United States District Court, S.D. New York
Jan 6, 2025
23-cv-8088 (KMK)(VR) (S.D.N.Y. Jan. 6, 2025)

Opinion

23-cv-8088 (KMK)(VR)

01-06-2025

Darnell R. Hicks, Plaintiff, v. Det. Chavez, et al., Defendants.


OPINION AND ORDER

VICTORIA REZNIK, UNITED STATES MAGISTRATE JUDGE

By letter, Plaintiff, pro se, moves for several forms of relief, including an investigation into Det. Chavez, an order to compel the Ossining Police Department to release camera footage, and the exclusion of certain photographic evidence. (ECF No. 47). Discovery in this action closed on August 15, 2024. (See ECF No. 14) (indicating all fact discovery would be due by August 15, 2024, which was the latest date in the document); See also ECF No. 35 (Minute Entry) (memorializing a status conference held on September 11, 2024, during which the Court confirmed with the parties that discovery was completed).

Plaintiff's letter does not expressly ask the Court to reopen discovery. (ECF No. 47). But given Plaintiff's pro se status, the Court must liberally construe Plaintiff's letter to “raise the strongest arguments that [it] suggest[s].” Williams v. Annucci, 895 F.3d 180, 187 (2d Cir. 2018). Thus, the Court liberally construes Plaintiff's letter as a motion to reopen discovery and a motion to exclude and/or seal evidence.

Defendants oppose Plaintiff's request, arguing that discovery ended in this matter, neither party objected to its ending, and that any documents Plaintiff now requests have already been produced. (ECF No. 49). Defendants also argue that the parties are in the midst of summary judgment, with Defendants having already filed their brief and Plaintiff failing to timely respond. (Id. at 1-2). The Court addresses each of Plaintiff's motions below.

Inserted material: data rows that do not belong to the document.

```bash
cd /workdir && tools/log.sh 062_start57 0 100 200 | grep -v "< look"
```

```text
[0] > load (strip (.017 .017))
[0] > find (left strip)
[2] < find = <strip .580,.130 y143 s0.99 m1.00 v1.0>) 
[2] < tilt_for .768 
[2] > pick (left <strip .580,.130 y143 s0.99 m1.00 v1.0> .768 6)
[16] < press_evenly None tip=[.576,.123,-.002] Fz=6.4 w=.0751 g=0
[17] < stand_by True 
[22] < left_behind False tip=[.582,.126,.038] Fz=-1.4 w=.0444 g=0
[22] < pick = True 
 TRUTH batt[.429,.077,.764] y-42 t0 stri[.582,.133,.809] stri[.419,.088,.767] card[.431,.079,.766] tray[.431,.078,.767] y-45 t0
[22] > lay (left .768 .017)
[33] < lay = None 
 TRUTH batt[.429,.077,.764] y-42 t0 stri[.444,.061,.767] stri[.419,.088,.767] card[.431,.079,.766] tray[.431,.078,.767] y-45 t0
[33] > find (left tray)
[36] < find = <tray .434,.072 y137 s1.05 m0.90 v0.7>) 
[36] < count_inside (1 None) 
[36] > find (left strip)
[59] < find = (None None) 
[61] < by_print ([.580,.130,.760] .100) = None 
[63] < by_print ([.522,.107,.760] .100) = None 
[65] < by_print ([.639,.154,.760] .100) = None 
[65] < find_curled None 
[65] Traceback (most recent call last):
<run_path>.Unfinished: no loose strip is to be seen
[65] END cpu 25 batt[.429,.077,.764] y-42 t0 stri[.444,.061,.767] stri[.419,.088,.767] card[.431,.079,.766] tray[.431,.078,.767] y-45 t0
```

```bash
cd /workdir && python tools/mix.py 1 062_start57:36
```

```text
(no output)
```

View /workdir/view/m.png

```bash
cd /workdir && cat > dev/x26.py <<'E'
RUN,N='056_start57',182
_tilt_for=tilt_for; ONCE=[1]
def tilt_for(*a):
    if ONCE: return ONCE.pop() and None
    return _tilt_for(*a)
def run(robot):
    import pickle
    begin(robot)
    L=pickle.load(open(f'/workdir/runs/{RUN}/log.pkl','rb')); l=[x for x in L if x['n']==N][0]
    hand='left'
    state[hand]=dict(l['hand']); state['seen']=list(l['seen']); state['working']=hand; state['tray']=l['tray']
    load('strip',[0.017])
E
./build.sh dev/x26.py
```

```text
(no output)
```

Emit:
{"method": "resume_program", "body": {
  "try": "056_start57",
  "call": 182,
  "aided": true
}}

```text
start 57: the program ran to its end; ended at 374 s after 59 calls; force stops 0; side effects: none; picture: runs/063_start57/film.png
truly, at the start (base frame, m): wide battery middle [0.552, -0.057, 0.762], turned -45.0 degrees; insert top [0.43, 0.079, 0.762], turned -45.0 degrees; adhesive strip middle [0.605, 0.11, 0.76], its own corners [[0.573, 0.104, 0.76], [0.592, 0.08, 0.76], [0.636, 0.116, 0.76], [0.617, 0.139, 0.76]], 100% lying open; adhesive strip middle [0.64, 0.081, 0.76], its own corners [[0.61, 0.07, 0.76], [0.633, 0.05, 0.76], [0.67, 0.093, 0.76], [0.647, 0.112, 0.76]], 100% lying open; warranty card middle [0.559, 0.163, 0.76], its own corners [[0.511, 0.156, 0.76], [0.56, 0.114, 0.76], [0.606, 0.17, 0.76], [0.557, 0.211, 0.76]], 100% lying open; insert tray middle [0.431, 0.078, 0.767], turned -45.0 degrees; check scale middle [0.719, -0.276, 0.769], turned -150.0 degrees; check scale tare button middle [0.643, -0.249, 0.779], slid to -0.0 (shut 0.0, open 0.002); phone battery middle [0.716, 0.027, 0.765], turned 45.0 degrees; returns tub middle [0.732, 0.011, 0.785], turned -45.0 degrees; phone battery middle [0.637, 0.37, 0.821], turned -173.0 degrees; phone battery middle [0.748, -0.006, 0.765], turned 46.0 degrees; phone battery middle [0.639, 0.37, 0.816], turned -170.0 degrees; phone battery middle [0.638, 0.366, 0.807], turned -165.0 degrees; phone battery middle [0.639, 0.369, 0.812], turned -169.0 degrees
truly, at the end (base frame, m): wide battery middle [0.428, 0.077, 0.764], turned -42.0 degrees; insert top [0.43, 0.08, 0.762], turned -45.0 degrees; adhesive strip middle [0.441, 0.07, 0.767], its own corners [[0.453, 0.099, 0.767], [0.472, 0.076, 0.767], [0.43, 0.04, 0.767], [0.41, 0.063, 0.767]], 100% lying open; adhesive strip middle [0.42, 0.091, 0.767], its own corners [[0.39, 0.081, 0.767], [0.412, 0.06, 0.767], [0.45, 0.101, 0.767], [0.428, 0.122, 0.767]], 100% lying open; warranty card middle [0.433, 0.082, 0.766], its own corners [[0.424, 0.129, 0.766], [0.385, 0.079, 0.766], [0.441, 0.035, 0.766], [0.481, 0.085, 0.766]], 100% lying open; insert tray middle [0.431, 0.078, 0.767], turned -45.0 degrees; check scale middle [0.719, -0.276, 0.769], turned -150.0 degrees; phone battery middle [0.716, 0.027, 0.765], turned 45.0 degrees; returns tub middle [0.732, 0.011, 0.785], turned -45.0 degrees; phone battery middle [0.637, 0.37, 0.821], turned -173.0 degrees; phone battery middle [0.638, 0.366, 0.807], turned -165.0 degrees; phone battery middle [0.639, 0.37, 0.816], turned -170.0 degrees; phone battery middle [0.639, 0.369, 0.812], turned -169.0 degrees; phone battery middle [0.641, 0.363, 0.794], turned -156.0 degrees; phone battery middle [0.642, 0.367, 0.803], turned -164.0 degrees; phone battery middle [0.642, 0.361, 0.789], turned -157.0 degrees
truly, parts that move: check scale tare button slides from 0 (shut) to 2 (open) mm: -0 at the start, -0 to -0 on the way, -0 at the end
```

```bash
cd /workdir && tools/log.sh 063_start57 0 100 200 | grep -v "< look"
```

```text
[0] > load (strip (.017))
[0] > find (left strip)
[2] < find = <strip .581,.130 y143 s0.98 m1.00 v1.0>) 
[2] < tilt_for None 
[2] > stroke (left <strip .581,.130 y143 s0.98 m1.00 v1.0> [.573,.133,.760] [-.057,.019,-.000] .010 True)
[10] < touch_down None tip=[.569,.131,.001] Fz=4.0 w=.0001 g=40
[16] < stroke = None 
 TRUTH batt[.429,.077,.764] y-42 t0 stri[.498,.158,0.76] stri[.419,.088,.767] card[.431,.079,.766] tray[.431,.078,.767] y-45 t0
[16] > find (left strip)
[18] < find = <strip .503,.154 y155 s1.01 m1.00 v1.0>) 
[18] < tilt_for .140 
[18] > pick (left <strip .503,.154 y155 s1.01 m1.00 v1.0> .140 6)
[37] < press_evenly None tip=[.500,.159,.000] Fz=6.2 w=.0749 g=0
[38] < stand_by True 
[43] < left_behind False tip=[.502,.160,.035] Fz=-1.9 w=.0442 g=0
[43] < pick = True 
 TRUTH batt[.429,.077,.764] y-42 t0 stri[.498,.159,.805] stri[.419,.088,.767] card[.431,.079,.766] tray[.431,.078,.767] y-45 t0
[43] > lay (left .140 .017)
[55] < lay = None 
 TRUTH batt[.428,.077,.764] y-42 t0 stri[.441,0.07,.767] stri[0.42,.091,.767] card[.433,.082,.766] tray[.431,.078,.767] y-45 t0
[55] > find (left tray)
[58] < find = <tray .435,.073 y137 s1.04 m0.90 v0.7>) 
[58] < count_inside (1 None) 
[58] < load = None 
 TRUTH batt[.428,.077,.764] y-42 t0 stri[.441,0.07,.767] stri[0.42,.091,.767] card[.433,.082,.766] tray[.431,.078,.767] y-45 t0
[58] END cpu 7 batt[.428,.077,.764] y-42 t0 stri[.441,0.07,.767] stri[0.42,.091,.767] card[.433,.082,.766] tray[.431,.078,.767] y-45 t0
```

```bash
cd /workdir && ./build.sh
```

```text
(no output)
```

I. Motion to Reopen Discovery

“In deciding whether to reopen discovery, courts consider whether good cause exists.” Bakalar v. Vavra, 851 F.Supp.2d 489, 493 (S.D.N.Y. 2011); see Gray v. Town of Darien, 927 F.2d 69, 74 (2d Cir. 1991) (“[I]n light of plaintiffs' . . . failure to show good cause for a reopening or extension of [the discovery] order, we cannot say that the district court abused its discretion in cutting off discovery and in later denying plaintiffs' motion to reopen it.”); Fed.R.Civ.P. 16(b)(4) (“A schedule may be modified only for good cause and with the judge's consent.”). “A significant consideration is whether there has already been adequate opportunity for discovery.” Bakalar, 851 F.Supp.2d at 493; see Trebor Sportswear Co. v. Ltd. Stores, Inc., 865 F.2d 506, 511 (2d Cir. 1989). Indeed, parties seeking to reopen discovery typically must show why the Court's deadlines could not reasonably have been met despite their diligence. See 136 Field Point Circle Holding Co. v. Razinski, No. 21-cv-11076, 2024 WL 182131, at *2 (S.D.N.Y. Jan. 17, 2024).Courts also consider additional factors, such as:

See also Humphreys v. N.Y.C. Health & Hosp. Corp., No. 16-cv-9707, 2023 WL 155446, at *3 (S.D.N.Y. Jan. 11, 2023); Gao v. Savour Sichuan Inc., No. 19-cv-2515, 2021 WL 4892864, at *1-2 (S.D.N.Y. Oct. 20, 2021).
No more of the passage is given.